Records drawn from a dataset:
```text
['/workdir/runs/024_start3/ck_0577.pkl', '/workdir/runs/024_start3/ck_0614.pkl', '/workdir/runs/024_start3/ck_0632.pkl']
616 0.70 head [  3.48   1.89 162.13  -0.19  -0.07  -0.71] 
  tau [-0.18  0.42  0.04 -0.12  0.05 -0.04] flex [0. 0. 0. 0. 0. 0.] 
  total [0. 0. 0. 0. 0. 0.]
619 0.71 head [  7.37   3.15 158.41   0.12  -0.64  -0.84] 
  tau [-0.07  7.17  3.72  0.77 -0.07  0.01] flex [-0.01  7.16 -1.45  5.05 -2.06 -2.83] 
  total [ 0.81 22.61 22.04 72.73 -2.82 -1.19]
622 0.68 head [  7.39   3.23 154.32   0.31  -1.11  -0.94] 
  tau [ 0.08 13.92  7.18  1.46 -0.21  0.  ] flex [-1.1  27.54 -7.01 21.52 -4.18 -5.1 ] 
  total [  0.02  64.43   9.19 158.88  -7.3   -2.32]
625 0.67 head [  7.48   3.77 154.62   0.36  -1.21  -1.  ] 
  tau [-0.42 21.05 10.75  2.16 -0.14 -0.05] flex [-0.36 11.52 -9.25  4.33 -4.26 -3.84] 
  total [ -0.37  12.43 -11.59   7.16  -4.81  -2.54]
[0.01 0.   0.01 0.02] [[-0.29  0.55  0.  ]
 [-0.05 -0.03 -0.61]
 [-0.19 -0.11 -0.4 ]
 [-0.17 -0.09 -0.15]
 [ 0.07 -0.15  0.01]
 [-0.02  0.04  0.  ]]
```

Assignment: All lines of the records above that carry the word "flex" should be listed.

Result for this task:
  tau [-0.18  0.42  0.04 -0.12  0.05 -0.04] flex [0. 0. 0. 0. 0. 0.] 
  tau [-0.07  7.17  3.72  0.77 -0.07  0.01] flex [-0.01  7.16 -1.45  5.05 -2.06 -2.83] 
  tau [ 0.08 13.92  7.18  1.46 -0.21  0.  ] flex [-1.1  27.54 -7.01 21.52 -4.18 -5.1 ] 
  tau [-0.42 21.05 10.75  2.16 -0.14 -0.05] flex [-0.36 11.52 -9.25  4.33 -4.26 -3.84] 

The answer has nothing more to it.